Of course, over the not-so-long term, the reactive ammonia ultimately gets turned back into N2. The major path is for ammonia to get oxidized in soil, to nitrate ion, NO3–. It migrates by hydrologic processes to oxygen-poor places in soil, water bodies and land, and anoxic ocean locations. There, other bacteria use nitrate as an oxidant /energy source, creating mostly nitrous oxide, N2O. That’s a mobile gas moving to the atmosphere to be broken down by abiolgoical processes to N2 again.
Before Fritz Haber and Carl Bosch in Germany invented the process of industrial production of ammonia, the natural processes of nitrogen fixation and denitrification balanced out at about 200 Tg per year. That’s a fraction of 50 parts per billion of nitrogen in the atmosphere. An equivalent statement is that the average N atom turns over in about 20 million years. That’s an evolutionary time scale! Nitrogen is so precious to living organisms that they have evolved great suites of traits and processes to acquire and hold onto nitrogen. I offer my paper cited above as a generally readable summary. Here is a key figure from it:
Living organisms on any habitable planet almost inescapably use nitrogen in their genetic material, protein, and other key biochemicals, notably in their photosynthetic systems. Evolution of biological nitrogen fixation appears to be a necessity for a vigorous biota. Speaking of a very (overly) vigorous biota, we humans desperately exploited nitrogen fixation. A concentrated natural resource of fixed N was sea-bird and bat guano, over which wars were fought. Two main uses of ammonia and of nitrate (readily made from ammonia industrially) are nitrogenous crop fertilizer and explosives. In WWI Germany kept going militarily in good part from the Haber-Bosch process. Globally we humans now fix about 150 Tg of nitrogen in that way. We use up 2-3% of total world energy use just for this.
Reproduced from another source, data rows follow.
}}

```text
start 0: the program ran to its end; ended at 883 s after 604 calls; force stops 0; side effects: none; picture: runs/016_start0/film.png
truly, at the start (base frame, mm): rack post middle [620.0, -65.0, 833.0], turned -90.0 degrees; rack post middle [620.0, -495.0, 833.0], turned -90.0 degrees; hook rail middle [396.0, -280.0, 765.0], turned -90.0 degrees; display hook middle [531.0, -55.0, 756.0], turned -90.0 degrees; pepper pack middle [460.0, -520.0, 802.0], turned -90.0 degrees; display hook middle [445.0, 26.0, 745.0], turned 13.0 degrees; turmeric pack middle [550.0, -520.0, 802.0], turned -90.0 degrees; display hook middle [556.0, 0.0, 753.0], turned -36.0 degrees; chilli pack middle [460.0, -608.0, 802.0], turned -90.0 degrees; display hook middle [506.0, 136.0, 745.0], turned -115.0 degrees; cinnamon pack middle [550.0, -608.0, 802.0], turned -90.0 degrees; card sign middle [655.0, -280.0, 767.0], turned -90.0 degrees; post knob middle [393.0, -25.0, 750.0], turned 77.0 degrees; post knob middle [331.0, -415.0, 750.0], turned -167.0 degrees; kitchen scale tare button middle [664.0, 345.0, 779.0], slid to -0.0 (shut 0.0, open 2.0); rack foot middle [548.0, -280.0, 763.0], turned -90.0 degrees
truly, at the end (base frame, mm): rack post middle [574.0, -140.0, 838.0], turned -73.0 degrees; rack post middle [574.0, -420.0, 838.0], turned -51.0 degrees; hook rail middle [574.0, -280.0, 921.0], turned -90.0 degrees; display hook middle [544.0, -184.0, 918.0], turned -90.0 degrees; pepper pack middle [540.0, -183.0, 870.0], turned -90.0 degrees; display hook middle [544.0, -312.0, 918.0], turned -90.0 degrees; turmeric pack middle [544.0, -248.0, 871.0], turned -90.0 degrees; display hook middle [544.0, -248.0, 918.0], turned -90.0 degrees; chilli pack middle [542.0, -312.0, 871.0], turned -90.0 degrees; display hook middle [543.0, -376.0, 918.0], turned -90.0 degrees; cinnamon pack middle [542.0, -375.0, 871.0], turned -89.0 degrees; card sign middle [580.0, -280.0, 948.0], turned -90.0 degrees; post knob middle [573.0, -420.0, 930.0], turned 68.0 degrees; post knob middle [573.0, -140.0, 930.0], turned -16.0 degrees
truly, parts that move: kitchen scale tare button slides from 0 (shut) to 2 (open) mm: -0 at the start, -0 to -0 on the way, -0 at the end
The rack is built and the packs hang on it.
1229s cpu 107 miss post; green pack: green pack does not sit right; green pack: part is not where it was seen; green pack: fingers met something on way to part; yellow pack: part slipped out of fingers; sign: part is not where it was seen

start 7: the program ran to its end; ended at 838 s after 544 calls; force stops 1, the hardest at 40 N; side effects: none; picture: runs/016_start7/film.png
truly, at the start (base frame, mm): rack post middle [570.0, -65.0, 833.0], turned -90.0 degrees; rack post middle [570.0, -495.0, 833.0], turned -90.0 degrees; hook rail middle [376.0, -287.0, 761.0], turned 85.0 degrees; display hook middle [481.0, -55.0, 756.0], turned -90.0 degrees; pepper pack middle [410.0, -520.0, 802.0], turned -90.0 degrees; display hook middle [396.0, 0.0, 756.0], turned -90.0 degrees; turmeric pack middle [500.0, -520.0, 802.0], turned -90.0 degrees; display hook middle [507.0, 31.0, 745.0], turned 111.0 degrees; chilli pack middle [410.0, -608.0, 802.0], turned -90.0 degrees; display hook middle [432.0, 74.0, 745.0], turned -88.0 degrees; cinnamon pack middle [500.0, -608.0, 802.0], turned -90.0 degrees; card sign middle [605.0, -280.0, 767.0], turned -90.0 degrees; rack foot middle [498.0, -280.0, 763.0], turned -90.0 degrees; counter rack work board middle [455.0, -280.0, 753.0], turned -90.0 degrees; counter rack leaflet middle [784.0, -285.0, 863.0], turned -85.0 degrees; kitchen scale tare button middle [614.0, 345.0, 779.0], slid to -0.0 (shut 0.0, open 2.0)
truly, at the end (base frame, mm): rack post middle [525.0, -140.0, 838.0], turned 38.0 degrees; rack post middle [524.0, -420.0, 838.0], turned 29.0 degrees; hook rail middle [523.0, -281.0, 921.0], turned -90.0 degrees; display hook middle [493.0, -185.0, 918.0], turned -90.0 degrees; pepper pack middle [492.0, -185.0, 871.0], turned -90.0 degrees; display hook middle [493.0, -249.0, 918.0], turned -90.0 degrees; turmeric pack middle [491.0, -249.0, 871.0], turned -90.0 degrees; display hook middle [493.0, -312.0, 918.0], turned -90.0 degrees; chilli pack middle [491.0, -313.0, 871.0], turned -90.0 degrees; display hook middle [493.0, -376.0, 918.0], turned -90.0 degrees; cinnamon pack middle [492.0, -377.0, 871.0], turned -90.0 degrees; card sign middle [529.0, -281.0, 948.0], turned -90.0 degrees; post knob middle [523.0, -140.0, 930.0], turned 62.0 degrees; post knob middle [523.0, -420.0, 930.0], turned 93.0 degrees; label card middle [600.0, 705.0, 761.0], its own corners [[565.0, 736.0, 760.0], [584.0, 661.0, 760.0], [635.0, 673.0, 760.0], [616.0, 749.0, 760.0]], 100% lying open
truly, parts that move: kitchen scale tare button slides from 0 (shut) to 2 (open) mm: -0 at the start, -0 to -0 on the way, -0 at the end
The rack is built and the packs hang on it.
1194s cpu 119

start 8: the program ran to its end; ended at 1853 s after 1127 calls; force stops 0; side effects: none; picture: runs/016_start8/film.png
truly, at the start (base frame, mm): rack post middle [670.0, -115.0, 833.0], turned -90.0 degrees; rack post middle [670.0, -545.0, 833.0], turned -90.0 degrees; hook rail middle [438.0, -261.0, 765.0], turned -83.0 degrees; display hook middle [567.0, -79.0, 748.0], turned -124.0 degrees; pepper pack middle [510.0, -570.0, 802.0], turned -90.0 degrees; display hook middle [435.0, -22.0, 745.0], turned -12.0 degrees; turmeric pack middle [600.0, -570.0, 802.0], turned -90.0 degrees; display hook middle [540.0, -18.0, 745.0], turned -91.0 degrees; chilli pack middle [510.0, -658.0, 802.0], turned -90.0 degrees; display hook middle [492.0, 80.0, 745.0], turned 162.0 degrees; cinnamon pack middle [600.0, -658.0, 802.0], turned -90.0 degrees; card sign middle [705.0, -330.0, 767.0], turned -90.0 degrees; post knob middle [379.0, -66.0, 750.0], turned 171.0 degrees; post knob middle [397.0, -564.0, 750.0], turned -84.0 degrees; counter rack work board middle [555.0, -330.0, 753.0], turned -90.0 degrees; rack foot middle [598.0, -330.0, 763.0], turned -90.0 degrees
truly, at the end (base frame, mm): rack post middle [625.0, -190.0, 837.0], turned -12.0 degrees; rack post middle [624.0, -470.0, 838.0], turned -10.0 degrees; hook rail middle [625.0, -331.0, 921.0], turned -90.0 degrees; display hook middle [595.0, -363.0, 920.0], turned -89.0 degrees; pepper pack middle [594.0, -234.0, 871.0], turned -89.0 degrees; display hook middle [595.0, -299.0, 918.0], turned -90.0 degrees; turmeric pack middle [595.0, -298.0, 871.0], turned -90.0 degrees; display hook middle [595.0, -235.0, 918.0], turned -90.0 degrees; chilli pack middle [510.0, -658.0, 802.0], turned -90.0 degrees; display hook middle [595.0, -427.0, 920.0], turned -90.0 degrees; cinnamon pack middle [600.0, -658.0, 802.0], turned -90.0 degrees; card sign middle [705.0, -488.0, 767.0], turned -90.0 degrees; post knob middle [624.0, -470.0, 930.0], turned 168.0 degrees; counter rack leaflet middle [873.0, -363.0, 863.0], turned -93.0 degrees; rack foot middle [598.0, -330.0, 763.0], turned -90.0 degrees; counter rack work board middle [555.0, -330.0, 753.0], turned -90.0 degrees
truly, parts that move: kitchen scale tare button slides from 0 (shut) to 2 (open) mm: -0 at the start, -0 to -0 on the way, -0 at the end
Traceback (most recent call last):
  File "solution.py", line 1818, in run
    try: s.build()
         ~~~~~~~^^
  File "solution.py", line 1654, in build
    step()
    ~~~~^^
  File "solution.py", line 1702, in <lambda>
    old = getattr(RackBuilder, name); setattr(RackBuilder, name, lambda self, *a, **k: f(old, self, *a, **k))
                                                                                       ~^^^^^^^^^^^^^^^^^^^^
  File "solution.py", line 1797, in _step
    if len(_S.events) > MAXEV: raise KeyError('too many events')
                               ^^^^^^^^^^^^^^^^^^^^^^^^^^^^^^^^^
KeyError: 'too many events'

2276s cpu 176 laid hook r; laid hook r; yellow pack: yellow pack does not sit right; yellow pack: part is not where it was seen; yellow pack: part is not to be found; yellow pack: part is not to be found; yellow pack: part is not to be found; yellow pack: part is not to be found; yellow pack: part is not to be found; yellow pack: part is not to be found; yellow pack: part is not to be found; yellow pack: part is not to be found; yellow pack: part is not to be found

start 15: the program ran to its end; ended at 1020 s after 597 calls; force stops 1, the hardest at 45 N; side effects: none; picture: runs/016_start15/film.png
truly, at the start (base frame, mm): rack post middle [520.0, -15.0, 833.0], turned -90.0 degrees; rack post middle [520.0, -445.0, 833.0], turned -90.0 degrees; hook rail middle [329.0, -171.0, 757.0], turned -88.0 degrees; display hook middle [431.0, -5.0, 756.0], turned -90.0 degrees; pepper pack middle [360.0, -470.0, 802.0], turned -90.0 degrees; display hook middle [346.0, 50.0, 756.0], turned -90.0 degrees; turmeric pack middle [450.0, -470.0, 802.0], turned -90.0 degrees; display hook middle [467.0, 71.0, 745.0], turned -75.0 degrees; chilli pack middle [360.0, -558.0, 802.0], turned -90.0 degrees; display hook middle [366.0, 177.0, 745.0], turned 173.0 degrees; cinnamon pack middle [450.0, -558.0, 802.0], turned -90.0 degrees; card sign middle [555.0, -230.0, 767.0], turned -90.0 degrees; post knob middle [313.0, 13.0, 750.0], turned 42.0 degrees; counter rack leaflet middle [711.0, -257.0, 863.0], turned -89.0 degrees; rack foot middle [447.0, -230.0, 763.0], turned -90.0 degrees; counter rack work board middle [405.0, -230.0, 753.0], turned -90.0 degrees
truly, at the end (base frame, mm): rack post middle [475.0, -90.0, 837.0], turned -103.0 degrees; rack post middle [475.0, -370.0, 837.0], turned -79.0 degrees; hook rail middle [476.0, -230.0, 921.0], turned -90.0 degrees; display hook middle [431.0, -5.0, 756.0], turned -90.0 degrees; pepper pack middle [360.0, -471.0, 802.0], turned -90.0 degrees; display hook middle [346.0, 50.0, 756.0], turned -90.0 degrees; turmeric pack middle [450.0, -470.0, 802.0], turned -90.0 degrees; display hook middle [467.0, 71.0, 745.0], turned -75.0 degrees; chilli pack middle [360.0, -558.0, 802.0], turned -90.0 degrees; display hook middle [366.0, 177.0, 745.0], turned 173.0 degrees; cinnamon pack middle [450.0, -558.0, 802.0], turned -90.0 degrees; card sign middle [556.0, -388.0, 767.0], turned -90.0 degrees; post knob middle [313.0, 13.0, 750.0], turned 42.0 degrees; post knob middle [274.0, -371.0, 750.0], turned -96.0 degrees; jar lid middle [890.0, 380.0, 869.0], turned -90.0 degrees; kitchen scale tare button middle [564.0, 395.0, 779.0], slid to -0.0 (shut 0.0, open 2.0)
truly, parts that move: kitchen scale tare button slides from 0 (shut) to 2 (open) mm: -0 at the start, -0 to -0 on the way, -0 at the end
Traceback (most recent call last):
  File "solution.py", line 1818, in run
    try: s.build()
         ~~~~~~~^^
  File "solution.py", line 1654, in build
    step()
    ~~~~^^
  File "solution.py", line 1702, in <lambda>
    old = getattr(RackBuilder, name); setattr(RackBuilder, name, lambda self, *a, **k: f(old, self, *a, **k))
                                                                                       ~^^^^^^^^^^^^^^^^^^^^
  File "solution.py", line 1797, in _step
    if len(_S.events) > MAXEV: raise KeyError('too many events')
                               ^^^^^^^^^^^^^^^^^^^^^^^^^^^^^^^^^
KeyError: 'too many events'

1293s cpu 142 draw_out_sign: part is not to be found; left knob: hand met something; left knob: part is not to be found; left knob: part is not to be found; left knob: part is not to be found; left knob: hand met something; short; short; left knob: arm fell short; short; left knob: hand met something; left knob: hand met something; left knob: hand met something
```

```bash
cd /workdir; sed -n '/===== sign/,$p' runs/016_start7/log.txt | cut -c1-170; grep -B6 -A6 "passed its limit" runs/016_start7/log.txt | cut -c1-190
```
While human biomass is now tops among all large animals, we embody a small fraction of reactive nitrogen in our bodies and even in our livestock and crops. Consequently, all that reactive nitrogen as ammonia and nitrate just recycles on even an annual cycle. How it recycles is quite damaging environmentally. Excess N-based fertilizer elutes for farm soils into rivers and then into the ocean at river deltas. There, along with equally problematic phosphate fertilizers, it supports great algal blooms. A big part of their problematic nature is that the blooms die off. Their decay uses up oxygen in the ocean waters. At the Mississippi River delta alone an annual die-off of virtually all marine life occurs over an area that average 50,000 square kilometers.
US National Atmospheric and Oceanic Administration (NOAA), August, 2019
We can’t stop ourselves from pushing the envelope. Even outside of its biological effects N fixation has its hazards. War, of course, but also industrial explosions – 30 to date. The most recent one was in Tianjin, China; 800 tonnes of ammonium nitrate exploded, causing 173 deaths and great property damage. The highest death toll was 547 in the explosion of the cargo ship Grandcamp in Texas City, Texas, from the explosion of 2300 tonnes of NH4NO3. We’re playing with fire literally and metaphorically.